Pages does have some compensations, including a neat way to limit the spaghetti-like clutter of multiple comments that can often render an amended document unreadable. If you click the disclosure arrow under the Tracking Bubbles heading in the left margin and choose ‘Show only for selection’, only those amendments that relate to the currently selected text, or the paragraph around the cursor’s current position show up, so it’s much easier to identify the text to which comments and amendments relate.

As anyone who uses Change Tracking will testify, making a simple change to a document’s typeface can make it look as if the digital equivalent of Attila the Hun has romped unchecked through the text. Mercifully, you can opt not to show formatting changes, and pause tracking through a slider to allow you to temporarily make amendments and comments without being tracked.
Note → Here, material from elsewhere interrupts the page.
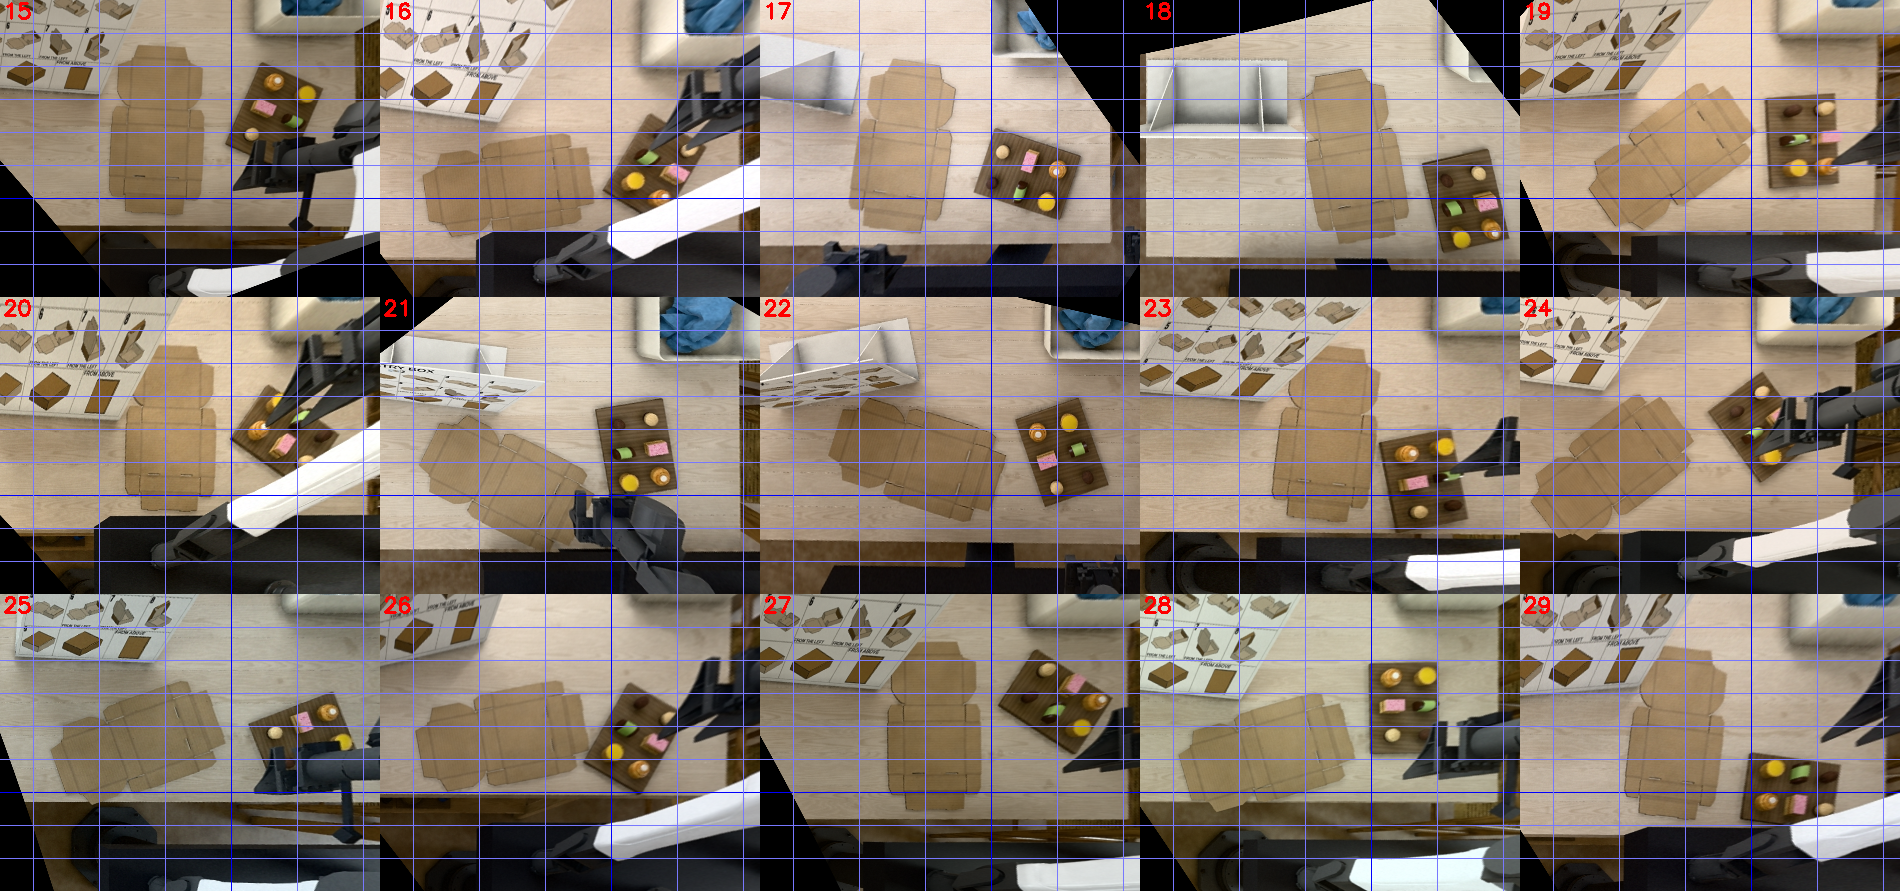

Change Tracking in Pages is impressively adept at working with Word, too. No matter how many times I’ve flung documents between Word and Pages over the past few days, comments and amendments are the one thing that remain resolutely unchanged.

Interoperability is so good that I’m sure the ability to share tracked documents with Word users is the reason Pages has a change tracking feature. After all, how many Mac users use Pages in an office environment that requires this sort of collaboration?

However, Change Tracking isn’t just about collaborating with others. I’ve now pressed it into use as a rudimentary versioning system. I’ve bemoaned Pages’ lack of a versioning tool in these pages in the past, but you can use Change Tracking to fill this gap up to a point. If you’re writing or revising a document, simply turn on tracking at the revision stage and you can keep a copy of your changes.

However, what if you want to track multiple versions of the same file? As each amendment appears in a set colour according to the author of the amendments, I first tried changing the author colour from the Tracking bar’s drop-down menu to distinguish fresh changes from previous edits, but Pages automatically changes all previous amendments or comments made by the same author to the same colour. What you need to do is to change your author name in the program’s preferences, and then choose a different colour. As long as you’ve saved and opened the document between these changes. Pages assumes you’re a different person and subsequent edits can be marked in different colours.

This feature comes into its own if you’re working on a few ideas in Pages’ Layout mode because, much to my initial surprise, tracking changes works in layout documents, too. That’s quite a big deal, particularly as I’m not aware of any other layout application offering such a feature.

When in Pages’ Layout mode, you can track changes both in text and to objects such as shapes and images. If I scale or move an image, for example, Pages tracks this change, and if I later come back to it and reject the change, the image will revert to its original location. As you move page elements around the page, the tracking bubbles attached to them flow with them. The only things it doesn’t seem to track properly are tables and charts. If you edit a table’s contents in Pages, it acknowledges the fact that you’ve added new text, but it won’t revert to the previous version if you don’t accept this amendment.

Still, emboldened at Pages’ relative success as a versioning system, I’ve tried Pages as an all-round creative tool, pressing it into action as a note organiser. It does this job pretty well, too. Obviously, you can add general notes to the margin of a draft using the Comments function, but I’ve also used it to collate various short notes kept in TextEdit files. Adding them to a Pages document is as simple as dragging the file over the Pages document window. To keep the notes organised, I keep them separate from the main body of the document by adding them to a separate section (Insert > Section Break). These sections can be kept organised by turning on Page Thumbnails and dragging the thumbnails to rearrange them.

Not perfect, but surprisingly workable.